Da der Ausschuss sich bereits in seinen Stellungnahmen CES4013-2013_00_00_TRA_AC vom 16. Oktober 2013 (1) und CES 1331/88 vom 14. Dezember 1988 (2) zu dem Inhalt dieses Vorschlags geäußert hat, beschloss er auf seiner 497. Plenartagung am 25./26. März 2014 (Sitzung vom 25. März) mit 139 gegen 3 Stimmen bei 17 Enthaltungen, von der Ausarbeitung einer neuen Stellungnahme abzusehen und auf den Standpunkt zu verweisen, den er in den oben genannten Stellungnahmen vertreten hat.
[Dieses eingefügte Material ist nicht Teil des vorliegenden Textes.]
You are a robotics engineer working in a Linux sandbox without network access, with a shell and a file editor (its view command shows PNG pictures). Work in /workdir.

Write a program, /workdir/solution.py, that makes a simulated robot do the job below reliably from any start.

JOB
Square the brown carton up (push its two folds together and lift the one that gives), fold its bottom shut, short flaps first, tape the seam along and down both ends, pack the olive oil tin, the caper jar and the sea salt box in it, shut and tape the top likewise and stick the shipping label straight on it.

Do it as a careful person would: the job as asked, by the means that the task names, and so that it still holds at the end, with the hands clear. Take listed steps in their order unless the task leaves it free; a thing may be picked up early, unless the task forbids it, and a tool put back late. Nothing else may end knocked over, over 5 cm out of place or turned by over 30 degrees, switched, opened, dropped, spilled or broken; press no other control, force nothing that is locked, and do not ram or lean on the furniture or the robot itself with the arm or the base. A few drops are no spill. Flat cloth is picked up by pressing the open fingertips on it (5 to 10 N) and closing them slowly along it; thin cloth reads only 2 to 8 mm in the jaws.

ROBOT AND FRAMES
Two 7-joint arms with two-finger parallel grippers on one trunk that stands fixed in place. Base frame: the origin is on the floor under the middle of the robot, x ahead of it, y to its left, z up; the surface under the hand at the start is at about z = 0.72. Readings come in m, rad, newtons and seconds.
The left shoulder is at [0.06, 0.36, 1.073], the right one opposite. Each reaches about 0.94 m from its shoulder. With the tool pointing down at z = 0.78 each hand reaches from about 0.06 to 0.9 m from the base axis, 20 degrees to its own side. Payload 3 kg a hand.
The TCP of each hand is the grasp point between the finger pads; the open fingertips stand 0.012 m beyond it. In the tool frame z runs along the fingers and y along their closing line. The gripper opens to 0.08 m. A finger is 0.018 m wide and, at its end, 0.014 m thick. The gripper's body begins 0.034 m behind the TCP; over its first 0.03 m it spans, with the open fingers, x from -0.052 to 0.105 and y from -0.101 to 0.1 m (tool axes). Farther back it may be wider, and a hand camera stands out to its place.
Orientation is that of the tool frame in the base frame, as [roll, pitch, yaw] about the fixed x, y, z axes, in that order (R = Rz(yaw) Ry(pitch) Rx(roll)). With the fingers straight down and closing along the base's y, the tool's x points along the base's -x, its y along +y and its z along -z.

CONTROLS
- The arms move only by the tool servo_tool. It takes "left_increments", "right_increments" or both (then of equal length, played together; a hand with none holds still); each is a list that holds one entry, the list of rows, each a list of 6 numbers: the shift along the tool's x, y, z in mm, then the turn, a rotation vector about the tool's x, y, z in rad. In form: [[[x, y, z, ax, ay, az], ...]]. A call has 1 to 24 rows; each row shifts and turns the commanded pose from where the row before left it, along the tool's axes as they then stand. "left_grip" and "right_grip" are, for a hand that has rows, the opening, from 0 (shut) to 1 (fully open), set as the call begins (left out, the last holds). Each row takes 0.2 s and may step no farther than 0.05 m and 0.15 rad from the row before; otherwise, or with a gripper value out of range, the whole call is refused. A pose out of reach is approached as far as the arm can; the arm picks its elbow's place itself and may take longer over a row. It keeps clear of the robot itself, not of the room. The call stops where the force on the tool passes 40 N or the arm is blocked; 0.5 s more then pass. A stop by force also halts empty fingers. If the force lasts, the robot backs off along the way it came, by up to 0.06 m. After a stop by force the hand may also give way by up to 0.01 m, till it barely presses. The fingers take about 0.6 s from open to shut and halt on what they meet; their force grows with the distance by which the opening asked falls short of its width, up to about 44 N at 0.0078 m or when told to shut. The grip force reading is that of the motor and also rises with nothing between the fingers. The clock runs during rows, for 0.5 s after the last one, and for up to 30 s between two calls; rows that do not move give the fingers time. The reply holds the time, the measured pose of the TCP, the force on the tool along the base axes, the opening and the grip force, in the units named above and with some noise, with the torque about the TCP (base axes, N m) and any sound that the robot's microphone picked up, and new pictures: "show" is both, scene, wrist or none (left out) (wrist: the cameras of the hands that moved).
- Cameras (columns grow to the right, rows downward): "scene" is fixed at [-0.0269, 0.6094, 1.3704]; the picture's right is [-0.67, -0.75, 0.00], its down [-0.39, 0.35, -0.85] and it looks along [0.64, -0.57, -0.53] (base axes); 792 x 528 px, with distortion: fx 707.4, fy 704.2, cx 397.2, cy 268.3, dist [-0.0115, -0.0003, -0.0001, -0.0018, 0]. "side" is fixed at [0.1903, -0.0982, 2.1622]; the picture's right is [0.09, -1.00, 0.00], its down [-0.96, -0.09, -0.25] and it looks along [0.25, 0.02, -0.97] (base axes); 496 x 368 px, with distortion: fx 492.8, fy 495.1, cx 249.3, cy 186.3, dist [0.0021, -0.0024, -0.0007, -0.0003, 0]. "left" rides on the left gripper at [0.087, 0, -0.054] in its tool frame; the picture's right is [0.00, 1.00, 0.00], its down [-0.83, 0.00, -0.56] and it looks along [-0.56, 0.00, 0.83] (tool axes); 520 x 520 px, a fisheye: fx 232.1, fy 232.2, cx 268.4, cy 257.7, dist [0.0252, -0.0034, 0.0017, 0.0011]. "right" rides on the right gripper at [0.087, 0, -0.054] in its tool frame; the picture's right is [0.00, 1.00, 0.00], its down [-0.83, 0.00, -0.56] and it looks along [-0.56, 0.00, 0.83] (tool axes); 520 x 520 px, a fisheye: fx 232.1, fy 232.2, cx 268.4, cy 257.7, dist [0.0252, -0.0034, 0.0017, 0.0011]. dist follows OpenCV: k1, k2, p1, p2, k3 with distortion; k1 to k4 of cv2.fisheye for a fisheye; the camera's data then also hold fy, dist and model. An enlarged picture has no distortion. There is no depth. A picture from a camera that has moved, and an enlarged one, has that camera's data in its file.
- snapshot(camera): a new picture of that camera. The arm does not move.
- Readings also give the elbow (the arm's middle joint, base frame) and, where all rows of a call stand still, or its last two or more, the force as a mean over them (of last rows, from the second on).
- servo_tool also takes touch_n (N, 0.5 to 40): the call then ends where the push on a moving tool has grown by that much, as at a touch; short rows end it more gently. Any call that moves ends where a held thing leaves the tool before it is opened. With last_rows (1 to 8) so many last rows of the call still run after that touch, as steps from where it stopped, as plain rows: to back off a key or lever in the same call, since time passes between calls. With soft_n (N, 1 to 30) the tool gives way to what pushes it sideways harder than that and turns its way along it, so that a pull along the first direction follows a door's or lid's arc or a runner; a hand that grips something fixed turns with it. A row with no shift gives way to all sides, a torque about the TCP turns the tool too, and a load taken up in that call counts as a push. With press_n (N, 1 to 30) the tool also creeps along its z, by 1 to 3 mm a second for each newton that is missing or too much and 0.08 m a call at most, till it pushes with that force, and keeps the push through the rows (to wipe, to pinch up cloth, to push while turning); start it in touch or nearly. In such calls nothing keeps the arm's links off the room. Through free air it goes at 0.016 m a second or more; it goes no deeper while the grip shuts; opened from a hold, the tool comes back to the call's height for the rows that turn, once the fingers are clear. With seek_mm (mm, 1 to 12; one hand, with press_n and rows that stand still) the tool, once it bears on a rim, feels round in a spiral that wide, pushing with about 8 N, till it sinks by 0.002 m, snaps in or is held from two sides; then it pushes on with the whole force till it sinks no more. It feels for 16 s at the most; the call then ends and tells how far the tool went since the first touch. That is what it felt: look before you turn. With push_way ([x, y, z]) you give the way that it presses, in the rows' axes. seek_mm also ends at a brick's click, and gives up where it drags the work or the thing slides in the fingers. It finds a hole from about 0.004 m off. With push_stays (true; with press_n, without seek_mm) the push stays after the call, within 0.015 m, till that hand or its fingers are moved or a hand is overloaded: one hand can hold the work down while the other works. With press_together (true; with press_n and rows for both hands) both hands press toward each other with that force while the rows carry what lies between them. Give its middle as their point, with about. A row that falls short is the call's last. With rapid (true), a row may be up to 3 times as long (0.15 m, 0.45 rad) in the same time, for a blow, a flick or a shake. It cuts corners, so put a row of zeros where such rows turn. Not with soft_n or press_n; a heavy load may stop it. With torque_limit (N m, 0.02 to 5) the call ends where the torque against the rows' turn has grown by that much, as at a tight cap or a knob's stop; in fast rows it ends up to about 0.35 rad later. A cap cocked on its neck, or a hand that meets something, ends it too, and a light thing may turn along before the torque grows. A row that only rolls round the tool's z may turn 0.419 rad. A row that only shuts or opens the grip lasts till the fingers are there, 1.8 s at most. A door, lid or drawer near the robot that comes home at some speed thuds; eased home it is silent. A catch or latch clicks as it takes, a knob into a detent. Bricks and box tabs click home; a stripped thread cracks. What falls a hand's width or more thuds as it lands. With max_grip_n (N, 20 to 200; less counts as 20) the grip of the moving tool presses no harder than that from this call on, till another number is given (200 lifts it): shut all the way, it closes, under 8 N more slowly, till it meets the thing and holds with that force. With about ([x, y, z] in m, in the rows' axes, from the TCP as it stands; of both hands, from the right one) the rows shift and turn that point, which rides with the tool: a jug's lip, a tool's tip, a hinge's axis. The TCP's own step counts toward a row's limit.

Brüssel, den 25. März 2014
Der Präsident des Europäischen Wirtschafts- und Sozialausschusses
Henri MALOSSE
(1) Stellungnahme des EWSA im Dossier NAT/611 zu dem Vorschlag für eine Verordnung des Europäischen Parlaments und des Rates über amtliche Kontrollen und andere amtliche Tätigkeiten zur Gewährleistung der Anwendung des Lebens- und Futtermittelrechts und der Vorschriften über Tiergesundheit und Tierschutz, Pflanzengesundheit, Pflanzenvermehrungsmaterial und Pflanzenschutzmittel sowie zur Änderung der Verordnungen (EG) Nr. 999/2001, (EG) Nr. 1829/2003, (EG) Nr. 1831/2003, (EG) Nr. 1/2005, (EG) Nr. 396/2005, (EG) Nr. 834/2007, (EG) Nr. 1069/2009, (EG) Nr. 1099/2009 und (EG) Nr. 1107/2009, der Verordnungen (EU) Nr. 1151/2012 und (EU) Nr. […]/2013 und der Richtlinien 98/58/EG, 1999/74/EG, 2007/43/EG, 2008/119/EG, 2008/120/EG und 2009/128/EG (Verordnung über amtliche Kontrollen) und zu dem Vorschlag für eine Verordnung des Europäischen Parlaments und des Rates mit Bestimmungen für die Verwaltung der Ausgaben in den Bereichen Lebensmittelkette, Tiergesundheit und Tierschutz sowie Pflanzengesundheit und Pflanzenvermehrungsmaterial, zur Änderung der Richtlinien des Rates 98/56/EG, 2000/29/EG und 2008/90/EG, der Verordnungen (EG) Nr. 178/2002, (EG) Nr. 882/2004 und (EG) Nr. 396/2005, der Richtlinie 2009/128/EG sowie der Verordnung (EG) Nr. 1107/2009 und zur Aufhebung der Entscheidungen des Rates 66/399/EWG, 76/894/EWG und 2009/470/EG, ABl. C 67 vom 6.3.2014, S. 166.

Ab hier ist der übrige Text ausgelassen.